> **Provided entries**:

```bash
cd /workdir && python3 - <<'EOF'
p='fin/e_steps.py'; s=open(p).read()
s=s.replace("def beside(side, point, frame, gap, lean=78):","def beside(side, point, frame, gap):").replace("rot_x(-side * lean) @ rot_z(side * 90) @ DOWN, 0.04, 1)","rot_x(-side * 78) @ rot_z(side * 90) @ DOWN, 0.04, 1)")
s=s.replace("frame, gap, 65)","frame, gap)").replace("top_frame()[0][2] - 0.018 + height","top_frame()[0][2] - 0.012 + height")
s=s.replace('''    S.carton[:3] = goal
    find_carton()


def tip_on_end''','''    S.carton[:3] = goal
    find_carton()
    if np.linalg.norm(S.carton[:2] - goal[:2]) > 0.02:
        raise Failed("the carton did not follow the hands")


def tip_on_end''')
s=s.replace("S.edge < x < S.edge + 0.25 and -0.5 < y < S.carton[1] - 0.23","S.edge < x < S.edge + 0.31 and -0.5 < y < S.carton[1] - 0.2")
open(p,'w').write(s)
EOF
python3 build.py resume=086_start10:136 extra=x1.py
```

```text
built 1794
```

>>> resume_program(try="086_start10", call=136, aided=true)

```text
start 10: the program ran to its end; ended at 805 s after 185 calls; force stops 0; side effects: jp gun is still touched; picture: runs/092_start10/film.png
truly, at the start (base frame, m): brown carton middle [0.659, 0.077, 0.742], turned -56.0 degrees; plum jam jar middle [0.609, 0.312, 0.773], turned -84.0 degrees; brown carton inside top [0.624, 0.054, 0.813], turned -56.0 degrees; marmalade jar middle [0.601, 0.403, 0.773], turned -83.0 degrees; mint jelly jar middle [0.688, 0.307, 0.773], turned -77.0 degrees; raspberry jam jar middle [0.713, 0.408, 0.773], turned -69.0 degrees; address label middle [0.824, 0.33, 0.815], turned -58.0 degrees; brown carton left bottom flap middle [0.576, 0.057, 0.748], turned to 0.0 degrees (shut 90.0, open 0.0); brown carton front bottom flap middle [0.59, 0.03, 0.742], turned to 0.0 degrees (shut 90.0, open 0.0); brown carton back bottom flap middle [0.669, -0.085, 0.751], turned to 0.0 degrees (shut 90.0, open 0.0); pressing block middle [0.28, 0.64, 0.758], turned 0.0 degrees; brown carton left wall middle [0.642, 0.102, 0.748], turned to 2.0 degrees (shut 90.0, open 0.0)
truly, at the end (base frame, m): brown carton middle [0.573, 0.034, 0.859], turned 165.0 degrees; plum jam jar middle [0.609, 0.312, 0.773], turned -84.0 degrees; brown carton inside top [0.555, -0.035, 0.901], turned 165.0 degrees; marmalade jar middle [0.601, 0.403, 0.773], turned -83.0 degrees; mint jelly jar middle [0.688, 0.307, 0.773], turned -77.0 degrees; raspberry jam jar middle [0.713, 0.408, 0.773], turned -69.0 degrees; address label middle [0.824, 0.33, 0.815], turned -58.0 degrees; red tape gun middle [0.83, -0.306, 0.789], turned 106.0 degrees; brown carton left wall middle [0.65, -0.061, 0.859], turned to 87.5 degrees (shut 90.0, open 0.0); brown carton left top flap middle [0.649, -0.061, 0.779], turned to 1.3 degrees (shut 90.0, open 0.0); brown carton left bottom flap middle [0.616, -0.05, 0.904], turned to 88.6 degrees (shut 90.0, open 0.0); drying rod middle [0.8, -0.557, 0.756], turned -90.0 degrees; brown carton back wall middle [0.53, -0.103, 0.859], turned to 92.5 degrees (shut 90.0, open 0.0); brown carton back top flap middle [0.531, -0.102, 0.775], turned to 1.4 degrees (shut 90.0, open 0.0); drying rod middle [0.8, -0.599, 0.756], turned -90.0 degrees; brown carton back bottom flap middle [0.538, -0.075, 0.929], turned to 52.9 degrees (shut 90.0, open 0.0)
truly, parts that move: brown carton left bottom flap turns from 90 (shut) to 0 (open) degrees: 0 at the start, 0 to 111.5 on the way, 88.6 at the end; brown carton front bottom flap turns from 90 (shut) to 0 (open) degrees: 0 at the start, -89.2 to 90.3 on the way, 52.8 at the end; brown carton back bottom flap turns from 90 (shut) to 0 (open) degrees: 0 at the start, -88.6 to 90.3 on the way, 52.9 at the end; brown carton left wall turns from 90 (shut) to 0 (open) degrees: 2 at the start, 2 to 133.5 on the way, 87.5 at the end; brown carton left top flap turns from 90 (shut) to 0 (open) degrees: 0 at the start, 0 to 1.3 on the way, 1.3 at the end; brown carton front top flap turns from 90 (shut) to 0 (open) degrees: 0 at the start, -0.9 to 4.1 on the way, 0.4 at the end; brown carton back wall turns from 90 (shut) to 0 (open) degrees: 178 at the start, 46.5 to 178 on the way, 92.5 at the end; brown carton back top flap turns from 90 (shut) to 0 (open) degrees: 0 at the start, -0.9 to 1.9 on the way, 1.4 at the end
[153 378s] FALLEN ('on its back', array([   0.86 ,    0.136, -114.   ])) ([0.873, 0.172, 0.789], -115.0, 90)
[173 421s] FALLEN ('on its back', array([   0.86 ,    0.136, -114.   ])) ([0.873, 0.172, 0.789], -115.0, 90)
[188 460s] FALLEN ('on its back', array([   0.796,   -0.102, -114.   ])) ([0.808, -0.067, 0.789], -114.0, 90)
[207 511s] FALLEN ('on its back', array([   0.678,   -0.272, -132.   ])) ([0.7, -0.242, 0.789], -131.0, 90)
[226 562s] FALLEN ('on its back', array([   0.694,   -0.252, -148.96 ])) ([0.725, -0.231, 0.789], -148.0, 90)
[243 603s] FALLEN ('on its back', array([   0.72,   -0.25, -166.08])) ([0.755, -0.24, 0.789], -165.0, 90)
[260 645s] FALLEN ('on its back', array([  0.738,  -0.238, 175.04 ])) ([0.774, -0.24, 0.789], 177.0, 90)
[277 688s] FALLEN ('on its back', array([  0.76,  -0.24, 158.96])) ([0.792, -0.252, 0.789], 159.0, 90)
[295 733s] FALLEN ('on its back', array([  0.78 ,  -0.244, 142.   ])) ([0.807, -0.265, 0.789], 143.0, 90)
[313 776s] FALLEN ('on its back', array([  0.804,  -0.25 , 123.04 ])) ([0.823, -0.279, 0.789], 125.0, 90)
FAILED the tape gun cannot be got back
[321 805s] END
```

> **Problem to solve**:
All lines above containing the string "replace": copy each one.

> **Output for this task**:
s=s.replace("def beside(side, point, frame, gap, lean=78):","def beside(side, point, frame, gap):").replace("rot_x(-side * lean) @ rot_z(side * 90) @ DOWN, 0.04, 1)","rot_x(-side * 78) @ rot_z(side * 90) @ DOWN, 0.04, 1)")
s=s.replace("frame, gap, 65)","frame, gap)").replace("top_frame()[0][2] - 0.018 + height","top_frame()[0][2] - 0.012 + height")
s=s.replace('''    S.carton[:3] = goal
s=s.replace("S.edge < x < S.edge + 0.25 and -0.5 < y < S.carton[1] - 0.23","S.edge < x < S.edge + 0.31 and -0.5 < y < S.carton[1] - 0.2")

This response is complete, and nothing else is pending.